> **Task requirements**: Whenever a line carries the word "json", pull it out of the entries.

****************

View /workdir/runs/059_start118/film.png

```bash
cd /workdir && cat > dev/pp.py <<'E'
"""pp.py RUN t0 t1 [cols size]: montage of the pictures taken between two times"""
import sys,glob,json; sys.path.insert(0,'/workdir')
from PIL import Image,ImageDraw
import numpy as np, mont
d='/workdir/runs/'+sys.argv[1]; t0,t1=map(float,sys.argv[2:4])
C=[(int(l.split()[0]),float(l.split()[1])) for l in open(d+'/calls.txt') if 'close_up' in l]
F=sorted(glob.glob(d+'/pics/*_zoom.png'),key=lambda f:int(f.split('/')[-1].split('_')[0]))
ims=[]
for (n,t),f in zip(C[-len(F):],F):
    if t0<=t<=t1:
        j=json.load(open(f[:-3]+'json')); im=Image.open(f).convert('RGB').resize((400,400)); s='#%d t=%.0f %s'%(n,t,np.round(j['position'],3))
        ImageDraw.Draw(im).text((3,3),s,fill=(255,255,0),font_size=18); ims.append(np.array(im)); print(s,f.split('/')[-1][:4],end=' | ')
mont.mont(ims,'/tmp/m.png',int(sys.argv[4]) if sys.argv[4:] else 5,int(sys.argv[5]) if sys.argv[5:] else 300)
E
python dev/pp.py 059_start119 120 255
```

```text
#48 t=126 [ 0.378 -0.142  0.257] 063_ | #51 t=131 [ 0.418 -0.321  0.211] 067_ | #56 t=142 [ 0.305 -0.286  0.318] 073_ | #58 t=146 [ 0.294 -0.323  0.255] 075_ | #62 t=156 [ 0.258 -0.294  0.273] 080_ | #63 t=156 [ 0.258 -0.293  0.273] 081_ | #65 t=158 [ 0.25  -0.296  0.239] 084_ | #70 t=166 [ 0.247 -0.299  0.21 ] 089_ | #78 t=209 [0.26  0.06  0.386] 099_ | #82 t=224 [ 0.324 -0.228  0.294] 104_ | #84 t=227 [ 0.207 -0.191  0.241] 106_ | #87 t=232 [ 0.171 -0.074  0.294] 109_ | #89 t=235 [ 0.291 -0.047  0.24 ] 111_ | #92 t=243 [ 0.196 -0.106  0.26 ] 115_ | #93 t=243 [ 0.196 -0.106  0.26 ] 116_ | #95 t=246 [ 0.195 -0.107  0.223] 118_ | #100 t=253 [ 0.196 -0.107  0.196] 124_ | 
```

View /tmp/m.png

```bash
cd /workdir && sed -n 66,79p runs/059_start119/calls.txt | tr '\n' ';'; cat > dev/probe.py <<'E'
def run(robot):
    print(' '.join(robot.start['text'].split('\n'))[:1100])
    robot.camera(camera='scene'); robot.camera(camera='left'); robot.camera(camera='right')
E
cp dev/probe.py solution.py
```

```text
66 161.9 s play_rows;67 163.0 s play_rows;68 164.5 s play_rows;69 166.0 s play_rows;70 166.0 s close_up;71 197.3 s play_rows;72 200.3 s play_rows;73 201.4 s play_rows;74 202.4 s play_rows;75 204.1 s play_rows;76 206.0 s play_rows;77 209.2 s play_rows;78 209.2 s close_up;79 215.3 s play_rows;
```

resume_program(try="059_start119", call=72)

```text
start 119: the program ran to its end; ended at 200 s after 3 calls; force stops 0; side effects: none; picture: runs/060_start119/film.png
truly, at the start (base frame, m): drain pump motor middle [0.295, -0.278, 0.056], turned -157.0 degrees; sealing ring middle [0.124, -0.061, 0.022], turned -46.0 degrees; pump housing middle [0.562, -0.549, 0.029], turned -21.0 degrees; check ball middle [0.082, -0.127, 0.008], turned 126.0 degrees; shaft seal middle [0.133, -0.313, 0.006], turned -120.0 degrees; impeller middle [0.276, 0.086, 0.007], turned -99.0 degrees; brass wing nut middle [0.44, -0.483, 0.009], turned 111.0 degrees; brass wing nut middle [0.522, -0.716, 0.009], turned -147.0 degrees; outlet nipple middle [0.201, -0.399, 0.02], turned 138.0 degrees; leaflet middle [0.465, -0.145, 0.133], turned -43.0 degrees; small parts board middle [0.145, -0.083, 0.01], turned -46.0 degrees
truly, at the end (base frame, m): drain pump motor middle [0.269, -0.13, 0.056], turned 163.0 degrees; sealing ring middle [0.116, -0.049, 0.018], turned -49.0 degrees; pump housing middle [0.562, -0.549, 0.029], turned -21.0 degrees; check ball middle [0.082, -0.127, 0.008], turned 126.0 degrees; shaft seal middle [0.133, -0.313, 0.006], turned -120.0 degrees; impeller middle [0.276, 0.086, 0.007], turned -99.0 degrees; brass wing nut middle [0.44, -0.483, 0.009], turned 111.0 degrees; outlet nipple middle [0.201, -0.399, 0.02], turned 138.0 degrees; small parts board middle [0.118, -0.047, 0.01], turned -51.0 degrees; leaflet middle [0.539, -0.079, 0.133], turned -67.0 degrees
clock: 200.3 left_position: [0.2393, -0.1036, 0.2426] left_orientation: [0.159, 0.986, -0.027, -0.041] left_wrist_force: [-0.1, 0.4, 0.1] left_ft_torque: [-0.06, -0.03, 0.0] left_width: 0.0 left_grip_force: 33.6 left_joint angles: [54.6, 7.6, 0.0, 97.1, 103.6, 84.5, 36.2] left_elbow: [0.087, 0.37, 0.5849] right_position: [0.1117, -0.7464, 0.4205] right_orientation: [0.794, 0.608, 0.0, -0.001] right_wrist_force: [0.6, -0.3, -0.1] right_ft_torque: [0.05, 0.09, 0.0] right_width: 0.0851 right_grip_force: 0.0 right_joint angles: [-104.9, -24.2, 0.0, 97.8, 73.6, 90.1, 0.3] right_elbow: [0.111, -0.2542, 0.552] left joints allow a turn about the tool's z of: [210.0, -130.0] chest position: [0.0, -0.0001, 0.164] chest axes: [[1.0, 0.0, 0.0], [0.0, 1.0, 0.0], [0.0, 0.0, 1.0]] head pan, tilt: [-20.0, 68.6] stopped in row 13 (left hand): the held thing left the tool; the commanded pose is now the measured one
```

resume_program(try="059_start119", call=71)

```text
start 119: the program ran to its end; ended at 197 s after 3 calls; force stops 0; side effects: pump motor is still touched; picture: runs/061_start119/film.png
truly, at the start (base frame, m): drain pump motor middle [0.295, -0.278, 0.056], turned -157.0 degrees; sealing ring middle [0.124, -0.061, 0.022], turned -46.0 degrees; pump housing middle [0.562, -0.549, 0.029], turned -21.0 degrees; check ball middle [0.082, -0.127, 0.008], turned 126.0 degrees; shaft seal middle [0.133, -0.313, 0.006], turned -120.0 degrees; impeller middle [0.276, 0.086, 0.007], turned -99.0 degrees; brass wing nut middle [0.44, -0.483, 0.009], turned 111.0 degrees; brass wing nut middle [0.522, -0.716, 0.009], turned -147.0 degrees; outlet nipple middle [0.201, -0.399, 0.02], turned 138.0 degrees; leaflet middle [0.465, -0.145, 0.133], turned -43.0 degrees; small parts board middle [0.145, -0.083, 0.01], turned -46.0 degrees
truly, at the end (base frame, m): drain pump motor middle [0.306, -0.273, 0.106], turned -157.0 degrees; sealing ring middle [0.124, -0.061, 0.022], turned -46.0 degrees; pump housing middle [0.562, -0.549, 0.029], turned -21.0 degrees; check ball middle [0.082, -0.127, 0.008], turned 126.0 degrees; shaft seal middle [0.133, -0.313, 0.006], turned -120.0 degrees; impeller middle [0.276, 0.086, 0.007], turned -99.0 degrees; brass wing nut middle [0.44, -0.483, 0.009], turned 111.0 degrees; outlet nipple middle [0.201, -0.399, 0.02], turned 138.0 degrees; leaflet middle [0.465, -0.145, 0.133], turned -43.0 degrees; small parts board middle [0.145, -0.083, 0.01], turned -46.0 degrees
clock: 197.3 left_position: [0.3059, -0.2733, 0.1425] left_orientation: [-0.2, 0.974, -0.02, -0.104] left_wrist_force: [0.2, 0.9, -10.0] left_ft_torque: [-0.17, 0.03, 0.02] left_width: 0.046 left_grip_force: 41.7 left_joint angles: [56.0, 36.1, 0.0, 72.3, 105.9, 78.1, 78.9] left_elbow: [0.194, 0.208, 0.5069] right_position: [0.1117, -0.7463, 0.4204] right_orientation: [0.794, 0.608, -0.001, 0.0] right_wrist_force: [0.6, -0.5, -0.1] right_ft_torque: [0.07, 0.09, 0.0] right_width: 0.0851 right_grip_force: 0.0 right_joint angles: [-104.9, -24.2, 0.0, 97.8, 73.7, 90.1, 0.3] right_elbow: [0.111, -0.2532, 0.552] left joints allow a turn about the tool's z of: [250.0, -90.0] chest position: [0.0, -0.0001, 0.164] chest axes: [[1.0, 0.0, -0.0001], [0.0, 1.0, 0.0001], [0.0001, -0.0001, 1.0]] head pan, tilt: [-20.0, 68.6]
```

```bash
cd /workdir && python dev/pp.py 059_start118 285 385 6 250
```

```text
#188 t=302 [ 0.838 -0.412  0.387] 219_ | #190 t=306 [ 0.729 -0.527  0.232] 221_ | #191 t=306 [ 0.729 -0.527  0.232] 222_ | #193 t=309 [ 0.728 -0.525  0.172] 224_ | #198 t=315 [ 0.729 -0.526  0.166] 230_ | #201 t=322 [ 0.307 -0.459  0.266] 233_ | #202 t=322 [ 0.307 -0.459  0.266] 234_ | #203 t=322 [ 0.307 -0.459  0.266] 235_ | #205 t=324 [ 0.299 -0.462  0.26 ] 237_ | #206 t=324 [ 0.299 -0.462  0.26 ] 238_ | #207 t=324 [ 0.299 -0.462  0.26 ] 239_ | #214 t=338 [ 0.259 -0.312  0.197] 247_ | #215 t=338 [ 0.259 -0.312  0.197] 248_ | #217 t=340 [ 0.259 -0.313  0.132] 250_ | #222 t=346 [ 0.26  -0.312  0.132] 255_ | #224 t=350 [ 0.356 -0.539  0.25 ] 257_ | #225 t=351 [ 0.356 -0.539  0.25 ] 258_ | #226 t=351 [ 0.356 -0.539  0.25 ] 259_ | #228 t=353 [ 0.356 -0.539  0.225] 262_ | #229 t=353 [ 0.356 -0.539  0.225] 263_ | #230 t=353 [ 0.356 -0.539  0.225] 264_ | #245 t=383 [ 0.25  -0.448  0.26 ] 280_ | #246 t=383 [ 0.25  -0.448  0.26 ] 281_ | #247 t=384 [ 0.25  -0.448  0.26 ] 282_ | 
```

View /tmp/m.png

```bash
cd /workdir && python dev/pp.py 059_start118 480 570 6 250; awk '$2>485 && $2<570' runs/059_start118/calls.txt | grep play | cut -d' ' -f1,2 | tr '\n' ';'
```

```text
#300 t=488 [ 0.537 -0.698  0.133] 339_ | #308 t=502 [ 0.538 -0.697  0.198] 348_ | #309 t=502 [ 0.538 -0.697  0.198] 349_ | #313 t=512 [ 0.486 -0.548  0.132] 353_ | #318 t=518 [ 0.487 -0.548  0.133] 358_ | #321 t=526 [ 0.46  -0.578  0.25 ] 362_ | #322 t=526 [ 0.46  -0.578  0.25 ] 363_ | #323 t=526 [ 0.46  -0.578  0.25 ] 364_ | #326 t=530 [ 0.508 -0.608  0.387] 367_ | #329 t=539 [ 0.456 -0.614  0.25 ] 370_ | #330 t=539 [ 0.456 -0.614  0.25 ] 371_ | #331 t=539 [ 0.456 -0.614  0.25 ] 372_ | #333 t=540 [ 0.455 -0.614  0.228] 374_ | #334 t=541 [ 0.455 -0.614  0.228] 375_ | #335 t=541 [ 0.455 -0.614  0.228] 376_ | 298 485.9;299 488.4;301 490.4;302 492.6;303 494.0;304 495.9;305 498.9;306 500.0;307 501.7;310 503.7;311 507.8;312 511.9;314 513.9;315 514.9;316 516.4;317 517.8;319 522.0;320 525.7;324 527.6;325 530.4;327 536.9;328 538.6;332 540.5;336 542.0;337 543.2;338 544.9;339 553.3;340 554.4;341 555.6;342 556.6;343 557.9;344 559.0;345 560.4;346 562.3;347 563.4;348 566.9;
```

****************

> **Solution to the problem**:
import sys,glob,json; sys.path.insert(0,'/workdir')
        j=json.load(open(f[:-3]+'json')); im=Image.open(f).convert('RGB').resize((400,400)); s='#%d t=%.0f %s'%(n,t,np.round(j['position'],3))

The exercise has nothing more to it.